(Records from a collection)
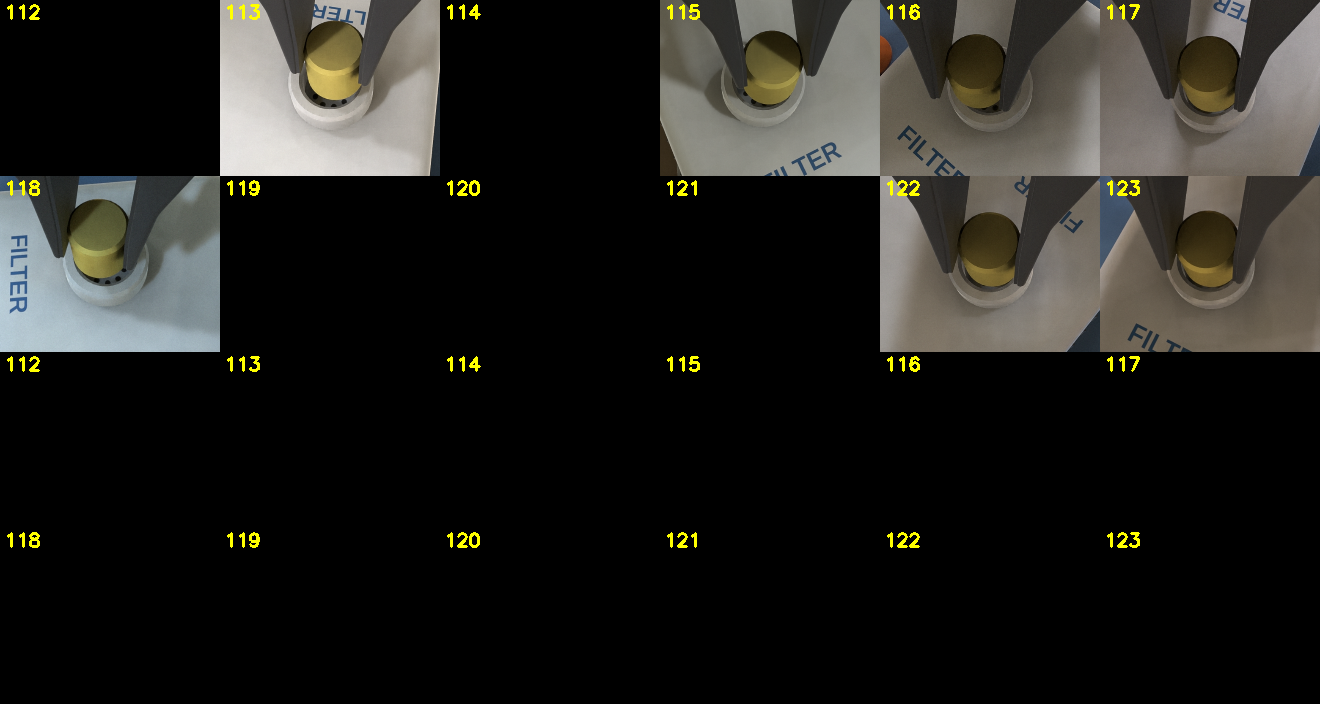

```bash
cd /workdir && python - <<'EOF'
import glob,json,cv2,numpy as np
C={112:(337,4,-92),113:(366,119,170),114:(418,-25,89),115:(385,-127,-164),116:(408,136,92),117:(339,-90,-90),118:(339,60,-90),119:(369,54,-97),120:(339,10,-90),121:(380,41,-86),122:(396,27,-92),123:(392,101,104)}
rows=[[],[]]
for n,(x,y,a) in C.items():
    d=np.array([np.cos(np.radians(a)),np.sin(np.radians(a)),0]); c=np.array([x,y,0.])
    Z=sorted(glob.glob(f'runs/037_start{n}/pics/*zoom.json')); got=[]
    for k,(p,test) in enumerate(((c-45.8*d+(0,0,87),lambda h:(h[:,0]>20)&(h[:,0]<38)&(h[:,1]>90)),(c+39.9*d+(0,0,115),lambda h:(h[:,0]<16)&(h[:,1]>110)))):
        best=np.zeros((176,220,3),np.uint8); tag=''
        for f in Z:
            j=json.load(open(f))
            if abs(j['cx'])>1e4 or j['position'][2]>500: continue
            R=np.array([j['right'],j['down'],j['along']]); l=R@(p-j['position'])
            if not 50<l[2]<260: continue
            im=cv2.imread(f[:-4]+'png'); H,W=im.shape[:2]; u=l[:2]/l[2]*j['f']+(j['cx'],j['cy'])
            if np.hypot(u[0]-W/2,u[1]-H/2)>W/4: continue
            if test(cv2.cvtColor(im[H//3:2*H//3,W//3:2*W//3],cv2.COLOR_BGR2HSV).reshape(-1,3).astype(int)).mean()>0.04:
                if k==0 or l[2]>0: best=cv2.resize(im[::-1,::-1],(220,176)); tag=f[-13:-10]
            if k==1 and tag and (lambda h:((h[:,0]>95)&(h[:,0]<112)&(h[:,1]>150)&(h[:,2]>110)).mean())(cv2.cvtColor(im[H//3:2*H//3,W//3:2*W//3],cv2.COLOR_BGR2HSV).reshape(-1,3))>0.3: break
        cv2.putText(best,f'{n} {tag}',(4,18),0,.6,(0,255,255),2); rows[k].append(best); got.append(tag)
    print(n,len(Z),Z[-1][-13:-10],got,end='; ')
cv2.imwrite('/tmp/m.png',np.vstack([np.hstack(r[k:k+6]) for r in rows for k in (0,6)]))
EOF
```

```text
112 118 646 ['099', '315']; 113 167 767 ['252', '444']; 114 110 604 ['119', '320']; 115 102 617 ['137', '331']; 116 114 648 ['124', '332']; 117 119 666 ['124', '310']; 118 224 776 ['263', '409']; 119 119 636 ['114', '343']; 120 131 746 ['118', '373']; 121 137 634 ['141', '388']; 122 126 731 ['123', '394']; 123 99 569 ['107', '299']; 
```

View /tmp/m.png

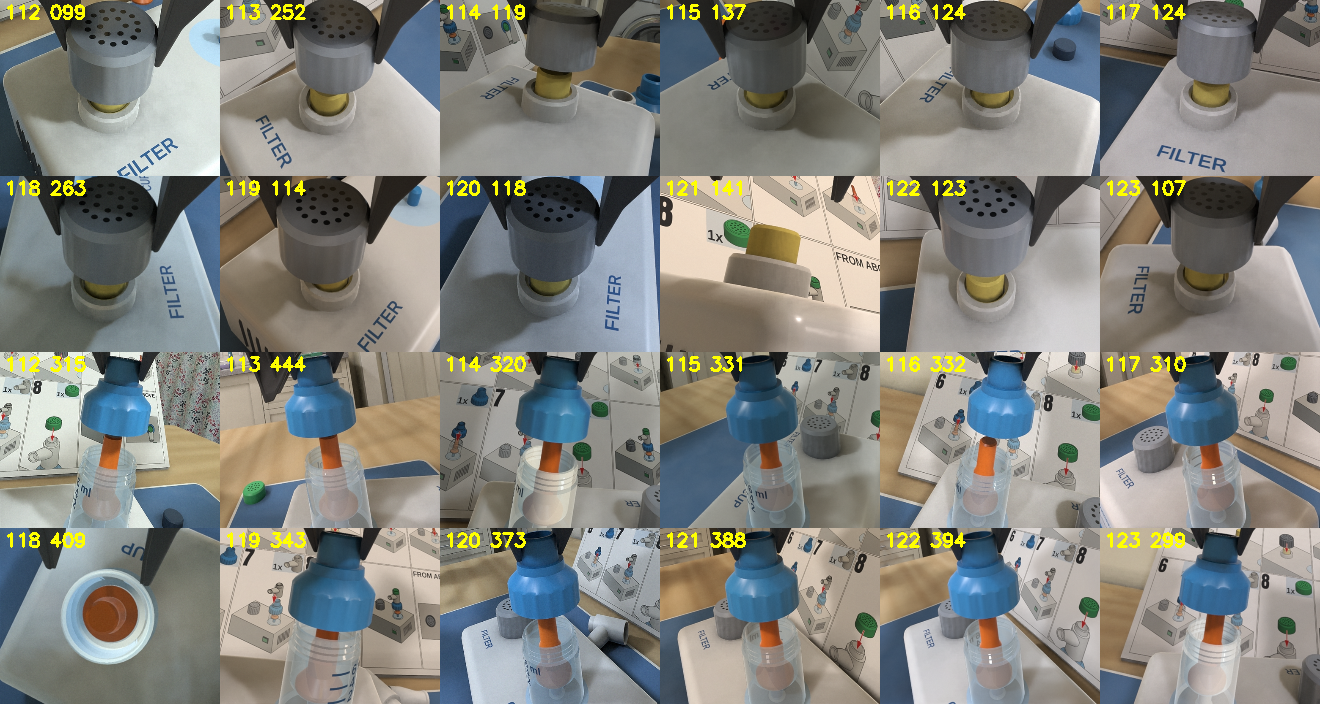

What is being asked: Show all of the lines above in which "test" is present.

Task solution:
    for k,(p,test) in enumerate(((c-45.8*d+(0,0,87),lambda h:(h[:,0]>20)&(h[:,0]<38)&(h[:,1]>90)),(c+39.9*d+(0,0,115),lambda h:(h[:,0]<16)&(h[:,1]>110)))):
            if test(cv2.cvtColor(im[H//3:2*H//3,W//3:2*W//3],cv2.COLOR_BGR2HSV).reshape(-1,3).astype(int)).mean()>0.04:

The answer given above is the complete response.